Aaron Cel (born March 4, 1987) is a French-Polish former professional basketball player. After ending his playing career he became the sports director and board member of Legia Warsaw.

==Professional career==
Cel made his professional debut with Le Mans in the French Pro A League. He later played with Brest, Boulazac and Nantes in the French Pro B League. In the summer of 2011, he signed with Polish team Turów Zgorzelec. After he spent two seasons with them in June 2013, he signed with Stelmet Zielona Góra. In July 2015, he returned to France and signed with AS Monaco Basket. For the 2016–17 season he moved to French club BCM Gravelines. On August 6, 2017, he signed with Polish club Polski Cukier Toruń.

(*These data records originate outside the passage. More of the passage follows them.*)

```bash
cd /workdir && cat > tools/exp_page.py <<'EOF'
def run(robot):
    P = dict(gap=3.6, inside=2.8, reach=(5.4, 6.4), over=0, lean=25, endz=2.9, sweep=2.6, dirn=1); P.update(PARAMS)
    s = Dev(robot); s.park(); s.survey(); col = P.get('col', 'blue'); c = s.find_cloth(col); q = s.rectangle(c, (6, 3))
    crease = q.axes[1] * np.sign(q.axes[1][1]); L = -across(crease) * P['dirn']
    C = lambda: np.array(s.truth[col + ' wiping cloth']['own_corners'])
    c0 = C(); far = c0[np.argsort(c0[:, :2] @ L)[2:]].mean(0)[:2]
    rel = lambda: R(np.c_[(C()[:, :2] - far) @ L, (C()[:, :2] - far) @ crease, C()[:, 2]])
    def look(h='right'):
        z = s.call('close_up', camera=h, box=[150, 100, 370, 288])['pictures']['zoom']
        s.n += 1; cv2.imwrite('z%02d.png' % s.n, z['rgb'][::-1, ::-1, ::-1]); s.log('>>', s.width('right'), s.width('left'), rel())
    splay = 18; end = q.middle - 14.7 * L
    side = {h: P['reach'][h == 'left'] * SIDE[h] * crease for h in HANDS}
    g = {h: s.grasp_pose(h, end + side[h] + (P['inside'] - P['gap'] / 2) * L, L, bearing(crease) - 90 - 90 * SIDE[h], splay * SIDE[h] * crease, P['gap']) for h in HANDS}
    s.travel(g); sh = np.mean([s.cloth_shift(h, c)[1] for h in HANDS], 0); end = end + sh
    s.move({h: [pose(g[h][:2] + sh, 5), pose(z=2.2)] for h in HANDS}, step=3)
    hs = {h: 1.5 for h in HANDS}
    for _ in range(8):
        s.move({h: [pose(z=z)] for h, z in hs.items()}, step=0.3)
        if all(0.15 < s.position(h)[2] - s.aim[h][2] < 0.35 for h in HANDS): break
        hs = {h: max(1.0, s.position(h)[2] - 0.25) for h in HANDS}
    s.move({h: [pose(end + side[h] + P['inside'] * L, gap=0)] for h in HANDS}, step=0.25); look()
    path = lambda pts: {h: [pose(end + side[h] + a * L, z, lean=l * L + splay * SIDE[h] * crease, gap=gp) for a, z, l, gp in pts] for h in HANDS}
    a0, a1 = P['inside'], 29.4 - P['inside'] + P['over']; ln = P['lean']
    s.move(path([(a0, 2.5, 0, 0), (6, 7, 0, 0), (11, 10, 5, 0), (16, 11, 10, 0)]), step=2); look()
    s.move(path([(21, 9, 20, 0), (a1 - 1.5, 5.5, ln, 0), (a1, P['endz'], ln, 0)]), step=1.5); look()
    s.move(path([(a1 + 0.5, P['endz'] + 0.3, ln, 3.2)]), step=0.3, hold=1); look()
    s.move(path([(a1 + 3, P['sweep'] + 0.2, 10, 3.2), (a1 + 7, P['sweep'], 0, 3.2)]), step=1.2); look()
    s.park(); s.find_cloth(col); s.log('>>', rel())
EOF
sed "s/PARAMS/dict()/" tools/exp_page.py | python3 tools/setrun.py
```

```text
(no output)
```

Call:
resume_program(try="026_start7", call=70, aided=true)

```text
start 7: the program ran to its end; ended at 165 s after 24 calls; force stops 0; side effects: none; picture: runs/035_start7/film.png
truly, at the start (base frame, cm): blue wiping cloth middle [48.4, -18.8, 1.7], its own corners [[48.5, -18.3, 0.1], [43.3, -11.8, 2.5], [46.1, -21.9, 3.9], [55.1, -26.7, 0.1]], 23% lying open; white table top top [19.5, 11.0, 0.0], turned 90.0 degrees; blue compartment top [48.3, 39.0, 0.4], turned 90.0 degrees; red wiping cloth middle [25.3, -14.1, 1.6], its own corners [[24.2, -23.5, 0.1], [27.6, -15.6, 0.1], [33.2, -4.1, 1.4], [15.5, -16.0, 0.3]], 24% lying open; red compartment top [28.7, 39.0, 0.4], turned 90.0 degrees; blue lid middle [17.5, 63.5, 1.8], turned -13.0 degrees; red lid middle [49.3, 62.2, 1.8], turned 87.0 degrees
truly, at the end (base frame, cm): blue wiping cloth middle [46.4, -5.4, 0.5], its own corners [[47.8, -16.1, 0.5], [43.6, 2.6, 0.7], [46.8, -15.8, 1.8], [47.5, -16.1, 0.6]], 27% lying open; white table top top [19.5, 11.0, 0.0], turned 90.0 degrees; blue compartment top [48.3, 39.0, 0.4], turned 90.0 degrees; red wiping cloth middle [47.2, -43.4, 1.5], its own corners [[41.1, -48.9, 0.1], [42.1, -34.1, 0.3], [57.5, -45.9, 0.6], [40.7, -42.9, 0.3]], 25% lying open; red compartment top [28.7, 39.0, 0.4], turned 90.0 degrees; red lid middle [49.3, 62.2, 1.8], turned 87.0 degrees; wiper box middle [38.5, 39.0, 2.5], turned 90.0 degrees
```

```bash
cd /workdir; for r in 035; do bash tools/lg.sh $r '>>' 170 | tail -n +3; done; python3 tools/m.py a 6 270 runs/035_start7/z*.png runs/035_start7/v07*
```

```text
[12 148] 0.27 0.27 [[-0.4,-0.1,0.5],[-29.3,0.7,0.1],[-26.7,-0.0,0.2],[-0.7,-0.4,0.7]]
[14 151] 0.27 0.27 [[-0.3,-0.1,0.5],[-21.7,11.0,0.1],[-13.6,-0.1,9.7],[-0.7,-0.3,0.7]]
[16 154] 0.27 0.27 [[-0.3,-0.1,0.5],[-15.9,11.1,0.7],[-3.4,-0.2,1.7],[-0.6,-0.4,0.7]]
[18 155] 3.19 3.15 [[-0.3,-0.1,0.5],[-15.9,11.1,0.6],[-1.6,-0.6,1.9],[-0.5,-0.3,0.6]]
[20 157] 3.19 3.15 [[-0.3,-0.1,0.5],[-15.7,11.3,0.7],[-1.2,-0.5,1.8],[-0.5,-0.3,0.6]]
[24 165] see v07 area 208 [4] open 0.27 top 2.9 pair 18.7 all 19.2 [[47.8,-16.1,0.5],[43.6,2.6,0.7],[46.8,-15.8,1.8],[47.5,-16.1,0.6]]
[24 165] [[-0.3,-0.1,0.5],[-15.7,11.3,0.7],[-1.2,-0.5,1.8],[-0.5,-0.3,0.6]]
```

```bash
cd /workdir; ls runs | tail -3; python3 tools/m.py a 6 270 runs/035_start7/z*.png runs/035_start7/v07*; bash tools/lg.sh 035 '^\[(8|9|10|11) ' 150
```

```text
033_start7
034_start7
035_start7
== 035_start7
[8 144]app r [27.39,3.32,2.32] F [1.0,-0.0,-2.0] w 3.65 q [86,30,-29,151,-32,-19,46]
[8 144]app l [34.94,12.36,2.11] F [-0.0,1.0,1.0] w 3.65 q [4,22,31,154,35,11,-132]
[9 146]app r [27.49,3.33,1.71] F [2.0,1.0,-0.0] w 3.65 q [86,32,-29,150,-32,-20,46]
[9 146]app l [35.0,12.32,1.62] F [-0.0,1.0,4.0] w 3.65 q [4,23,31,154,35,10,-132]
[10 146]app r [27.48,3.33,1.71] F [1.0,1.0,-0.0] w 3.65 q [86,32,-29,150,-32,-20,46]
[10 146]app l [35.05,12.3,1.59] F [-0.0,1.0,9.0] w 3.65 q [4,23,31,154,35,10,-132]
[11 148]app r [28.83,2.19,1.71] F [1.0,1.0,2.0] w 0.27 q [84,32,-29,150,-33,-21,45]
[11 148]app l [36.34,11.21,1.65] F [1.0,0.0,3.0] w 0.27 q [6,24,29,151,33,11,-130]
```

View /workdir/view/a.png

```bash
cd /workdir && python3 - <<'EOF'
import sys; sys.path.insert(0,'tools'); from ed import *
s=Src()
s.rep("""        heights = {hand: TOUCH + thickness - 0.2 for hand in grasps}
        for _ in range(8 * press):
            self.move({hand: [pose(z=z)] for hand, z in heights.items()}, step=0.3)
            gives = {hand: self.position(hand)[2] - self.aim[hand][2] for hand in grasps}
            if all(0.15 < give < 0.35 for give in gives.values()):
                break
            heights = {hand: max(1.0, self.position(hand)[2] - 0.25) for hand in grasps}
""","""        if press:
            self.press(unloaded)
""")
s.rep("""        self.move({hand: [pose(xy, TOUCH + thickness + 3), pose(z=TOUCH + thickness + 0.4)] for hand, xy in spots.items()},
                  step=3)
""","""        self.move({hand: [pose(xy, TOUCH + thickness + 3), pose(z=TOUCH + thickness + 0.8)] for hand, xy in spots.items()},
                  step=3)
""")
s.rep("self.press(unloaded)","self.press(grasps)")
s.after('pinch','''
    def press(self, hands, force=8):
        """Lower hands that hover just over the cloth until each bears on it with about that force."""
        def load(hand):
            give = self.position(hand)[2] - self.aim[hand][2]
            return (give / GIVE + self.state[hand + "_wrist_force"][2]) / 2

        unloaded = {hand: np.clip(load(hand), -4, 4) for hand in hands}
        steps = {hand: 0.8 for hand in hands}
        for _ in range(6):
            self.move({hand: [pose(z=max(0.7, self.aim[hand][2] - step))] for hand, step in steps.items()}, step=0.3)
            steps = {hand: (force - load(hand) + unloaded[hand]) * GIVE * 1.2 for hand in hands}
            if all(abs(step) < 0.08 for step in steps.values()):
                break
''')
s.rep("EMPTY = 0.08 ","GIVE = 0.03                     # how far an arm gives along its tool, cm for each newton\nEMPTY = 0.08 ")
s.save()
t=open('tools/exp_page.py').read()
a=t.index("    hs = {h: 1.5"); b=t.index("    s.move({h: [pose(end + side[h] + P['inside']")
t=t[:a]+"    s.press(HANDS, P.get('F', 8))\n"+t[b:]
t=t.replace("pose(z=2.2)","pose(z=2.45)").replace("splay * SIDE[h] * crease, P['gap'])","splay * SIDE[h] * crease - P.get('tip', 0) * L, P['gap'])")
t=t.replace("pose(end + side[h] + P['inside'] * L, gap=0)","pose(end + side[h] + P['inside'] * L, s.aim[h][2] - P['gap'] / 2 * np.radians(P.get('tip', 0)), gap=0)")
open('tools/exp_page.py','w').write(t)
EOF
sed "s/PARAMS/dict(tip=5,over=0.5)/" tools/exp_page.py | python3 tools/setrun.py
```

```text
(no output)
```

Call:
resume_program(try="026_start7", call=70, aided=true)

After the end of 2023–24 season, he announced his retirement from professional basketball. On May 17, 2024, he became the sports director and a board member of Legia Warsaw.

==National team career==
Cel represented the French national basketball team at junior level. He later acquired Polish citizenship and started to play for the Polish national basketball team. With Poland he played at the EuroBasket 2015.